Content And Gaming Drive Design

Shift in focus has major implications for everything from architecture to time-to-market strategies.


By Pallab Chatterjee
This year’s IEDM conference will feature a non-device topic for the luncheon keynote from Masaaki Tsuruta, CTO of Sony on Interactive Gaming. The takeaway: Even in the heavy R&D and physics-centric world of devices, building for the end application has now become one of the top priorities in driving specifications.

Traditional compute systems were based on batch-mode processing, meaning they were optimized for generalized programming or scientific computing. Now the devices are split between creation and consumption machines for this media.

The mobile devices in the current generation are based on audio and video playback, audio and video capture and motion-based gaming. This is a dramatic shift in the architecture of these devices as they were originally made to be voice-based radio communicators.

The shift in content also impacts the data. The small data sets have now grown large in file size and large in block/string size. The content business is large, and as result it is making changes in specifications, hardware and use methods. In 2010, the copyright industry accounted for more than 6.4% of the U.S. GDP (according to the IIPA), or roughly $930 billion in content. Exports for this content accounted for $134 billion in foreign sales, far more than sectors such as aircraft, autos, and agriculture.

Major systems and architectural changes that have been created to this market such as higher speeds for USB, SATA, Display Port, HDMI, WiFi, Bluetooth, Zigbee, Zwave, and PCIe. At the component level, changes such as IPV6, Advance Format (AF) for disk drives, and new memory interfaces are being created. AF is a shift from the existing 512 bit blocks to 4K blocks for the storage units on rotating media. The change not only enables higher-speed access and increased densities, but it is optimized for large data sets rather than high numbers of small files. As these file blocks got longer the size of the drives got larger to accommodate the content. The typical high-end drive features a 1 Tbyte single platter and increasing density.

Similarly in processors the trend started with single CPU cores, and the graphics co-processor chip was used simply as a paint engine. As the amount of media content increased on these devices, new processor architectures, such as multicore, were implemented to allows for the many parallel compute tasks that are needed for streaming content playback. As is typical of most hardware, power optimization comes about with functional optimization. This resulted in multicore for general processing as well as specialized GPU processing for high-speed shading and physics effects in a low power format.

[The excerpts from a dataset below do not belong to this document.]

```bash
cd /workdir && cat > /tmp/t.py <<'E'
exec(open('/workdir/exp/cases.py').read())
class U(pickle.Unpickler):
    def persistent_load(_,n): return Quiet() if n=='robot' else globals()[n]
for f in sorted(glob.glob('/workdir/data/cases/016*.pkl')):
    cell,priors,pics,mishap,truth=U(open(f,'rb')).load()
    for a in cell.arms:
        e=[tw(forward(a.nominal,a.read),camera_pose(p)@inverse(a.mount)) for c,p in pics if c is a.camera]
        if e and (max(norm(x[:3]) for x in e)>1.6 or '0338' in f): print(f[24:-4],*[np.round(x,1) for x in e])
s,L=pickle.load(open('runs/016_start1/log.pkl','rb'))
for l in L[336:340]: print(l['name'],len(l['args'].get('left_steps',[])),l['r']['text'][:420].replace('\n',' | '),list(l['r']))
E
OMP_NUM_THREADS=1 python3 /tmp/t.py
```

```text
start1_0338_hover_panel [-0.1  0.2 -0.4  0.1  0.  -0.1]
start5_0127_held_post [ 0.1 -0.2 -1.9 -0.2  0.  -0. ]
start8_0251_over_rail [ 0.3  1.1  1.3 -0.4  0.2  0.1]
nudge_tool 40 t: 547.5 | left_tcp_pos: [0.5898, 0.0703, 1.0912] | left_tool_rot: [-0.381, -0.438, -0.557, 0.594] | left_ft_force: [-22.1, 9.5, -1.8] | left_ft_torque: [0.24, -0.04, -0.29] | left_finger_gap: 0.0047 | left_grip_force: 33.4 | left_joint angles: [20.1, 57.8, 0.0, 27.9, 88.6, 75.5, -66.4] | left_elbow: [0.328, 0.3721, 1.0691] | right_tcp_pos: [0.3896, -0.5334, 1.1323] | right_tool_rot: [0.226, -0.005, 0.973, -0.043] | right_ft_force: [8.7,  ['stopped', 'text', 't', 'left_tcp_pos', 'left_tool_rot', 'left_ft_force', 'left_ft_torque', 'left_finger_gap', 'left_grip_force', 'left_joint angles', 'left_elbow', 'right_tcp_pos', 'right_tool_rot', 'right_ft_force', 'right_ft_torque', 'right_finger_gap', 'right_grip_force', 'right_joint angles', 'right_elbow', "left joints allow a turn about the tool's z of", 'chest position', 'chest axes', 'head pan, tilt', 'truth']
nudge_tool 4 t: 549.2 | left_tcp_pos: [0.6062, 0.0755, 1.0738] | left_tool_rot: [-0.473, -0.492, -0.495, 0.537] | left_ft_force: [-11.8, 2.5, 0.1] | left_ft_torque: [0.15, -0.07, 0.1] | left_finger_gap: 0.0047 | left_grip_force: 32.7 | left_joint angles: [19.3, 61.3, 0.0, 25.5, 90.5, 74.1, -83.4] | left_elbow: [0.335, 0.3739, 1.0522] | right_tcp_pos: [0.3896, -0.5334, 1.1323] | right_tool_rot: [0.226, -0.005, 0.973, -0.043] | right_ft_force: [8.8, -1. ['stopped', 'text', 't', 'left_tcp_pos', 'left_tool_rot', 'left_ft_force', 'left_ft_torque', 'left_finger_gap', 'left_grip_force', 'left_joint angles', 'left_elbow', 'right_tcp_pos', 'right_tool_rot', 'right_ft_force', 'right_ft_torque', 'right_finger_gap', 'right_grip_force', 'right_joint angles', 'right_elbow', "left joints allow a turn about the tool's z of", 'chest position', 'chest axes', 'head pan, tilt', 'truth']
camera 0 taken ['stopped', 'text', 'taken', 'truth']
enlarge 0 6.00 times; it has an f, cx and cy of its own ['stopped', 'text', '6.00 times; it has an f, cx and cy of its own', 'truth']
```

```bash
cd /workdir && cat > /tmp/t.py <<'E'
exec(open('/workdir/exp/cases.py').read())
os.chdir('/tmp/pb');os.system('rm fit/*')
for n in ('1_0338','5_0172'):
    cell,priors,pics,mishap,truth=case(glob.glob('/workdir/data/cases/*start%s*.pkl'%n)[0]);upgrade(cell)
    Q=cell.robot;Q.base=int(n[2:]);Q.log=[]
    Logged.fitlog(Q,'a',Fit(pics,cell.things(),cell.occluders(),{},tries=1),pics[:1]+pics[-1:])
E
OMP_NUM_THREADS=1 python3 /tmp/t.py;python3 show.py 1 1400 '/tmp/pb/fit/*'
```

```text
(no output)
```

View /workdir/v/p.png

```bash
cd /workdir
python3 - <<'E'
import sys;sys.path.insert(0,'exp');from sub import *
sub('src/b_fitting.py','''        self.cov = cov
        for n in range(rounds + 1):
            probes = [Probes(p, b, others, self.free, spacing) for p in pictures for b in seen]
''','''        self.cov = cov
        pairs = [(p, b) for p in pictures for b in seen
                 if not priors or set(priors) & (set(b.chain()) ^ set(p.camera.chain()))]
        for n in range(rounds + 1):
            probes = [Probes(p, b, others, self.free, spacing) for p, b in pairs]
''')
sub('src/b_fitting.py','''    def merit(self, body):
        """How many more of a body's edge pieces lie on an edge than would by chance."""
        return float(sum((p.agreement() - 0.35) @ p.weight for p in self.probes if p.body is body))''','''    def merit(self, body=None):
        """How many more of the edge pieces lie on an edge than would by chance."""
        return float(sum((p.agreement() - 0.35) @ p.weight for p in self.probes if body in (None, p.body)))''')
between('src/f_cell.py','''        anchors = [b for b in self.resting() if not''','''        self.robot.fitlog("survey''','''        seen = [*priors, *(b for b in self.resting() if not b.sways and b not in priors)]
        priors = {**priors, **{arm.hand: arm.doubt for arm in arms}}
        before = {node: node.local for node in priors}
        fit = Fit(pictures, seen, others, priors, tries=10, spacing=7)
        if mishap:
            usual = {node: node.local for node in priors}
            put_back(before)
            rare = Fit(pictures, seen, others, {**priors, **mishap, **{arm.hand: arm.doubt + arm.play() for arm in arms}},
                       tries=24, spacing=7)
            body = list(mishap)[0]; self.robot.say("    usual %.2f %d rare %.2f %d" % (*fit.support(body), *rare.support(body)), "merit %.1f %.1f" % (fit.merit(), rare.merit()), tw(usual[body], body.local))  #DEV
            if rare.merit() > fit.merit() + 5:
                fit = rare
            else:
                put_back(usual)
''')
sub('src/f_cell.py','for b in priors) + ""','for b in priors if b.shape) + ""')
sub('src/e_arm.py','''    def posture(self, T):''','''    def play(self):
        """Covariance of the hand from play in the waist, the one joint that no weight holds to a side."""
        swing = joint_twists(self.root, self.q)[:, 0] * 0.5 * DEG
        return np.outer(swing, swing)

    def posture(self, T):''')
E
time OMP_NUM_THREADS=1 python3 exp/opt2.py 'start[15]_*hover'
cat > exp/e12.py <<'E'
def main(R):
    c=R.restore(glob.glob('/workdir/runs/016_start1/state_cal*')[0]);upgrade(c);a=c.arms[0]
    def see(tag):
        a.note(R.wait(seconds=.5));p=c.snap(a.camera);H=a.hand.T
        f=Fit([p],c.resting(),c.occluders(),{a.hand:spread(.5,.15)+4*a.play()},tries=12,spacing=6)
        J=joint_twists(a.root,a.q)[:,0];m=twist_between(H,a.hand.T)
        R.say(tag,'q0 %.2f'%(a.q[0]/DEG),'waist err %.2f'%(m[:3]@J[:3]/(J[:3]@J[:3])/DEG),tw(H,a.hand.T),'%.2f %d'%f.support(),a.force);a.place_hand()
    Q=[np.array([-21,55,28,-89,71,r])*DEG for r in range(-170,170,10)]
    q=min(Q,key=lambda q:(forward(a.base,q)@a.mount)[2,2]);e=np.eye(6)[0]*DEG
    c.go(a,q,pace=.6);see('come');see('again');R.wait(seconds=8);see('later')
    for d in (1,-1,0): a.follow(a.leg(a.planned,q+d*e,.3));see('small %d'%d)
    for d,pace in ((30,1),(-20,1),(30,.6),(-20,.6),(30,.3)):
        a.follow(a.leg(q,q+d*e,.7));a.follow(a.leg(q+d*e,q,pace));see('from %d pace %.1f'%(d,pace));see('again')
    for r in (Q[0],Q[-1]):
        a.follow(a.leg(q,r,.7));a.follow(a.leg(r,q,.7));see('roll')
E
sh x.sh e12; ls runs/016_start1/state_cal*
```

These hardware changes to address large streaming content (upwards of 10-Gbyte files) have moved toward new memory interfaces. The DDR3 and DDR4 formats, the Hybrid Memory Cube, hybrid persistent DRAM, high-speed SPI NOR flash, MLC and TLC flash and XDR/mobile XDR memory technologies all are targeting higher performance and capacity in a fixed power level. The goal is maximizing the performance/power ratio.

The diversity and quantity of content being made is driving these architectural advances, along with the firmware and operating system software that control them. These changes are now being brought to market on 18-to-24 month time frames vs. the 7-to-8 year cycles that were in place from the end of the 1950s through the 1990s.

Flexibility to new ideas, and most importantly, understanding and investigating the subtleties of this media content, are the keys to market penetration and an entrenched lifecycle for components. The standards generation cycle is too slow to be a driver for today’s world, and leaders in these markets need to embrace, review and get involved in both the content creation and playback spaces to effectively design next-generation IP and systems.